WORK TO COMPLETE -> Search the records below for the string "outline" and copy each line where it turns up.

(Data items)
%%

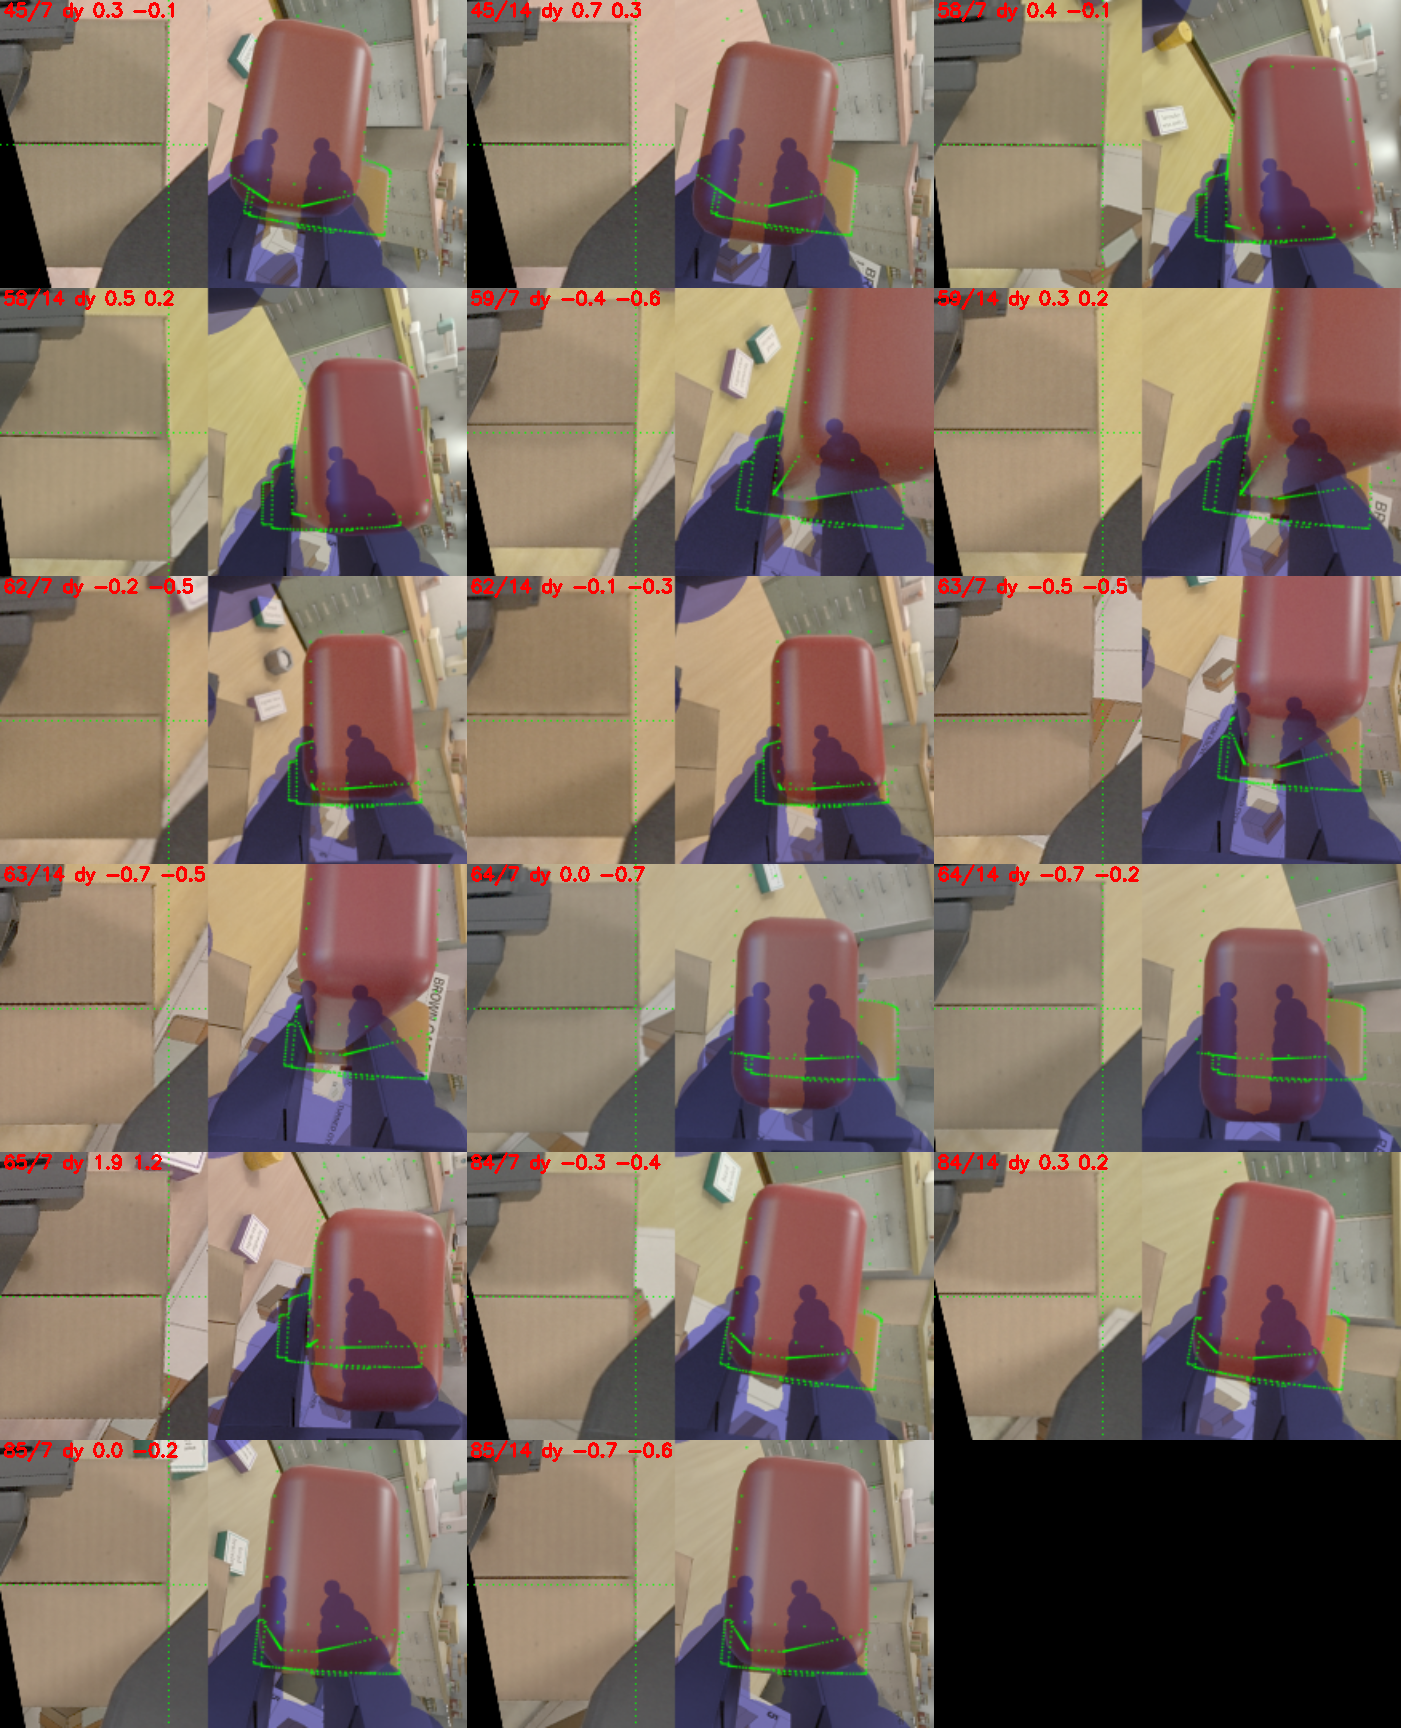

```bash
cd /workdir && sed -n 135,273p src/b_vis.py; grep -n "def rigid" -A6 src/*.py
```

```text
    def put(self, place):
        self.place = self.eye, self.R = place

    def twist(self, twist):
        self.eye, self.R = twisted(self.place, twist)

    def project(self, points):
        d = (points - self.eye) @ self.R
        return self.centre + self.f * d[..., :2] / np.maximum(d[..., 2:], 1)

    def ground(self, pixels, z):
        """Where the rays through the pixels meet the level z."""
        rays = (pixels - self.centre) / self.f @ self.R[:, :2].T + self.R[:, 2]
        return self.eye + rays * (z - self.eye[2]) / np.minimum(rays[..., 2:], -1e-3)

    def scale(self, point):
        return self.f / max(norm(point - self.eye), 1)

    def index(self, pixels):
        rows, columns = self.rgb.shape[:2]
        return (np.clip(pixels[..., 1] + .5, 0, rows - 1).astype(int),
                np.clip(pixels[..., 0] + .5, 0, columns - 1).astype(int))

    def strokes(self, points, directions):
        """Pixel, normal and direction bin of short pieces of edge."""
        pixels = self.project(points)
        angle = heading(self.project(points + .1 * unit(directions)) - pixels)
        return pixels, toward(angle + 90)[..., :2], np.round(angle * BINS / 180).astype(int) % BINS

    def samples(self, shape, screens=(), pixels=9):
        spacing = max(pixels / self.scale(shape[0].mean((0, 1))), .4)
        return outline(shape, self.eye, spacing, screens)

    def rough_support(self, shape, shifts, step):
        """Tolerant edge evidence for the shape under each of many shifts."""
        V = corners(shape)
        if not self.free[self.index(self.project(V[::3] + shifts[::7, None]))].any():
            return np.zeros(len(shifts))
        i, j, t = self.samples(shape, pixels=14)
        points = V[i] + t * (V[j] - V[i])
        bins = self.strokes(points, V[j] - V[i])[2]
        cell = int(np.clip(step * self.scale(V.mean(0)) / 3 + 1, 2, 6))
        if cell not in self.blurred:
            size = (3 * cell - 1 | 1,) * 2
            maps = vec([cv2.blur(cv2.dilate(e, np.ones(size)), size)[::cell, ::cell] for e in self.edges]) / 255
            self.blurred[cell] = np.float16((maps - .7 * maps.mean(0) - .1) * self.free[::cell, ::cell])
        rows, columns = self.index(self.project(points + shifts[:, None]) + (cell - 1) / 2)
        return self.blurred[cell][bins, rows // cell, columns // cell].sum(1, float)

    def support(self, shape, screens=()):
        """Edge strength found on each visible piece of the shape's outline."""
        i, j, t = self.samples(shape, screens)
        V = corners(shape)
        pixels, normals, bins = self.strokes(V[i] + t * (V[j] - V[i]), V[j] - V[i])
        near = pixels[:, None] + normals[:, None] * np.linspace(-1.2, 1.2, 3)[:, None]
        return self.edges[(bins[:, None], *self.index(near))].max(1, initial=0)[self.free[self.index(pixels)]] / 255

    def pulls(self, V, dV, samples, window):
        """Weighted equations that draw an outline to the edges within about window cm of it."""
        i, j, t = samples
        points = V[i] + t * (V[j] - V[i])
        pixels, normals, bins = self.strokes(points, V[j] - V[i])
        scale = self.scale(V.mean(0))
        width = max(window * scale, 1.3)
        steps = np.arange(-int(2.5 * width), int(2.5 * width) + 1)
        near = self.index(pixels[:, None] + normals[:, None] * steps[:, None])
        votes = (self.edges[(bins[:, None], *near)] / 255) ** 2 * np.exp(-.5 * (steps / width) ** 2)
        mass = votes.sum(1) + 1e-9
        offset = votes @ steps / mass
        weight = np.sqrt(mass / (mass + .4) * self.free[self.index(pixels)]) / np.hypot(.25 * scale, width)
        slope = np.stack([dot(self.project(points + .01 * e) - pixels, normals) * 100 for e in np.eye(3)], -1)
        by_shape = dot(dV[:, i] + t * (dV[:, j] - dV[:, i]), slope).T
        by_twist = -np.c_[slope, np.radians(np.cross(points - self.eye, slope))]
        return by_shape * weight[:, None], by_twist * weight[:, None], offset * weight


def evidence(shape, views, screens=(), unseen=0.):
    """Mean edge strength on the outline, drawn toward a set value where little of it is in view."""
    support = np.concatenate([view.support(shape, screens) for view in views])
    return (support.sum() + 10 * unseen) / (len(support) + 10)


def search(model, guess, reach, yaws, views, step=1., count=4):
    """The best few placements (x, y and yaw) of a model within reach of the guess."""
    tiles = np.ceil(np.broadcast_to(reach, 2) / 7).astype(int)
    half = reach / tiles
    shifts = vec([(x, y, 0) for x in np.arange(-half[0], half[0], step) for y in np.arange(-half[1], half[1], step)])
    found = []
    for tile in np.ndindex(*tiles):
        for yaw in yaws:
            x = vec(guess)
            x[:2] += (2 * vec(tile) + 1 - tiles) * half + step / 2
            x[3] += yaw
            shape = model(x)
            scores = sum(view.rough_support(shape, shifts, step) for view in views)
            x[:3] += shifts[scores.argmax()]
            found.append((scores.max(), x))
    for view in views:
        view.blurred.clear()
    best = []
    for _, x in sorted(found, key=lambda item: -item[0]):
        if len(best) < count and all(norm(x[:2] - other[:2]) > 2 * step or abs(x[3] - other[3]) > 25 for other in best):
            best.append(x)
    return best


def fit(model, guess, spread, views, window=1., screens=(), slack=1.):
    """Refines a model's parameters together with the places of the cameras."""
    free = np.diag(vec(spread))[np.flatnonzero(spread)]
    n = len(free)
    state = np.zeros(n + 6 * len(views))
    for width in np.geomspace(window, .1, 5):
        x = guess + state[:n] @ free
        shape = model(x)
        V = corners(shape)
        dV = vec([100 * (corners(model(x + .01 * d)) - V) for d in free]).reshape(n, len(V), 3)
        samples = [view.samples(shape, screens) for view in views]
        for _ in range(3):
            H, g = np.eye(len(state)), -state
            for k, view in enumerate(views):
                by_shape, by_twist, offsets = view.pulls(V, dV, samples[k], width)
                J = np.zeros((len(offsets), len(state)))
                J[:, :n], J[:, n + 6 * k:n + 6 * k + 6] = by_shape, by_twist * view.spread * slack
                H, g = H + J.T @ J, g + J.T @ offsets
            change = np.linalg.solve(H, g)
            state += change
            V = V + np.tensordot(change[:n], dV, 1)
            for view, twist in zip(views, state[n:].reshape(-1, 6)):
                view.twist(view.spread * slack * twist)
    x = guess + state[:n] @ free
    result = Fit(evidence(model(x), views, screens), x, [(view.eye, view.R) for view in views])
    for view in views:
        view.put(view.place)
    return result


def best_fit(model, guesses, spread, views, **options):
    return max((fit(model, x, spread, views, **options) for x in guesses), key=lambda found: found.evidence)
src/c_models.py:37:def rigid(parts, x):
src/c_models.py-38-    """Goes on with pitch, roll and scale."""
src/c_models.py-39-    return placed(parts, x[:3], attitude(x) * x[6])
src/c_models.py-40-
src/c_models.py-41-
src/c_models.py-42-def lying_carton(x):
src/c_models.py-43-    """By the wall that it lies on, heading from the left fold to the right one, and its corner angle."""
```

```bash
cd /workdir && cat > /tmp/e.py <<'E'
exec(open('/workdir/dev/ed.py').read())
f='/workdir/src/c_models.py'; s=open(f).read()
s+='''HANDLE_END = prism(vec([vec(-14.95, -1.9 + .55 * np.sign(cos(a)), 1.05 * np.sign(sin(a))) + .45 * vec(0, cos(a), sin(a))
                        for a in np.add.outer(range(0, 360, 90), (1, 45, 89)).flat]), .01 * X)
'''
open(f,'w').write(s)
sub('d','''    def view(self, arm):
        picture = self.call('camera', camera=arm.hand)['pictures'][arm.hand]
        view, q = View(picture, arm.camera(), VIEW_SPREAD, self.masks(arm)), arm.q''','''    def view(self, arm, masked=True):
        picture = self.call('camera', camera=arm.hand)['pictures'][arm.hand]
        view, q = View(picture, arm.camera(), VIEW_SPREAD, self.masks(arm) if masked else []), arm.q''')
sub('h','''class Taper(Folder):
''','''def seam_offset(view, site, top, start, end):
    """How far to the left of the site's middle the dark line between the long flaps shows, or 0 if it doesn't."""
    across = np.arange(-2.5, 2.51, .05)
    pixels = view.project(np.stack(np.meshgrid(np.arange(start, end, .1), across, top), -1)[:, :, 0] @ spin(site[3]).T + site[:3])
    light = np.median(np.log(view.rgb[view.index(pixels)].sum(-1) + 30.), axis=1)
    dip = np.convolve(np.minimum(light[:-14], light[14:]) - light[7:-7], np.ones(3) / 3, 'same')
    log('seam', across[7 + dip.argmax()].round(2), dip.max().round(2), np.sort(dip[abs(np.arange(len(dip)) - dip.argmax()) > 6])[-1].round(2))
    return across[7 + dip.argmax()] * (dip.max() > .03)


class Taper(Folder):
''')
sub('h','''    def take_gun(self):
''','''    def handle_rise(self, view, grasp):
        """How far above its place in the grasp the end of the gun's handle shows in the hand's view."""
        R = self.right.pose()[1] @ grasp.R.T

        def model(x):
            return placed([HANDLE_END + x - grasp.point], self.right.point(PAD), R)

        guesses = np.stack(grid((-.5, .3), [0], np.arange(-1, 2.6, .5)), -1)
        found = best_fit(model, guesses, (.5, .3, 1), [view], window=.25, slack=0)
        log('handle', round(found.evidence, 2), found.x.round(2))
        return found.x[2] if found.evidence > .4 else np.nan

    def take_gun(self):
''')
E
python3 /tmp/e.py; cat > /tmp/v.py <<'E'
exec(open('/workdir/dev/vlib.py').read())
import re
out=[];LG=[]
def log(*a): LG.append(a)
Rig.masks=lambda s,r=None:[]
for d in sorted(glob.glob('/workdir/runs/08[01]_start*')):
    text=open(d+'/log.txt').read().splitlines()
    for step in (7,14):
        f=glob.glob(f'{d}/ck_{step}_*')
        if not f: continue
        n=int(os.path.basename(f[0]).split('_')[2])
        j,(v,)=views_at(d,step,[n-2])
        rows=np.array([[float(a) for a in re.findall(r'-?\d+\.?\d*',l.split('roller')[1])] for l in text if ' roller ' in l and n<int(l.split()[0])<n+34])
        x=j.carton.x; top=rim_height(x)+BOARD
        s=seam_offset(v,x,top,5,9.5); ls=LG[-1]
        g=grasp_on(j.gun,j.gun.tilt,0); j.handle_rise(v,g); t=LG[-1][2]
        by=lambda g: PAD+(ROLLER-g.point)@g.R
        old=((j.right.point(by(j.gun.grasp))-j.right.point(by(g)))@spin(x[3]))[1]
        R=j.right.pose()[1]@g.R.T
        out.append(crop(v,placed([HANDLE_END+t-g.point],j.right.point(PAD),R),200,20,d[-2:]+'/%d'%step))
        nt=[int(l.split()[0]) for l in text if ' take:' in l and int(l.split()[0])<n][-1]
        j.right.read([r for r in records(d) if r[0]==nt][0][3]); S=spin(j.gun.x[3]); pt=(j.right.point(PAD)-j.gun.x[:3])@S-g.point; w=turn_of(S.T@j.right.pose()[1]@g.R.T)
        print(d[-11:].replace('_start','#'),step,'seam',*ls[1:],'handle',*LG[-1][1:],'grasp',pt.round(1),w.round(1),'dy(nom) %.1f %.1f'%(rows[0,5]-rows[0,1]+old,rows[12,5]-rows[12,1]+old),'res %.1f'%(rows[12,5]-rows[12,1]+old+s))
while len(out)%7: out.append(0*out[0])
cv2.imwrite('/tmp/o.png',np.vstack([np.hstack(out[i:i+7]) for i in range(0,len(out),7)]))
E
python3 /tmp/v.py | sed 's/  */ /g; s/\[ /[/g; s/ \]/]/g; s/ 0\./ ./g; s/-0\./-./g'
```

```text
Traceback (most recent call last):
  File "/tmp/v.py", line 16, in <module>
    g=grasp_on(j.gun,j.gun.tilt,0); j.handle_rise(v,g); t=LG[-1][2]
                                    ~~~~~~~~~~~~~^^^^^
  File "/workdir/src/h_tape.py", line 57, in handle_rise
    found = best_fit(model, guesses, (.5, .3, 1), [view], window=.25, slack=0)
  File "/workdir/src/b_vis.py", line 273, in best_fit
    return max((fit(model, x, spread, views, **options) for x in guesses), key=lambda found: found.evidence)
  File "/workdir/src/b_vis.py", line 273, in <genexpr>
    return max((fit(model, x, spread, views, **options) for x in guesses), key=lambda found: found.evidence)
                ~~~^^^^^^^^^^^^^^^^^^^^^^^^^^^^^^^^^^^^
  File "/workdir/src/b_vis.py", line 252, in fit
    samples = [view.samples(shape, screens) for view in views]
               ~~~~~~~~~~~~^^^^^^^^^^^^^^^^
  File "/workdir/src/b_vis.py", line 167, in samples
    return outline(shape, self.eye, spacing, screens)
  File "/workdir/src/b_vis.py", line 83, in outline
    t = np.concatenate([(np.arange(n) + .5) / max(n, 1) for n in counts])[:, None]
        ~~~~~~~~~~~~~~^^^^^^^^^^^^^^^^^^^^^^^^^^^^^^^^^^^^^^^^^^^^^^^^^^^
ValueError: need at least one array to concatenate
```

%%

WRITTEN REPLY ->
        return outline(shape, self.eye, spacing, screens)
        """Edge strength found on each visible piece of the shape's outline."""
        """Weighted equations that draw an outline to the edges within about window cm of it."""
    """Mean edge strength on the outline, drawn toward a set value where little of it is in view."""
    return outline(shape, self.eye, spacing, screens)
  File "/workdir/src/b_vis.py", line 83, in outline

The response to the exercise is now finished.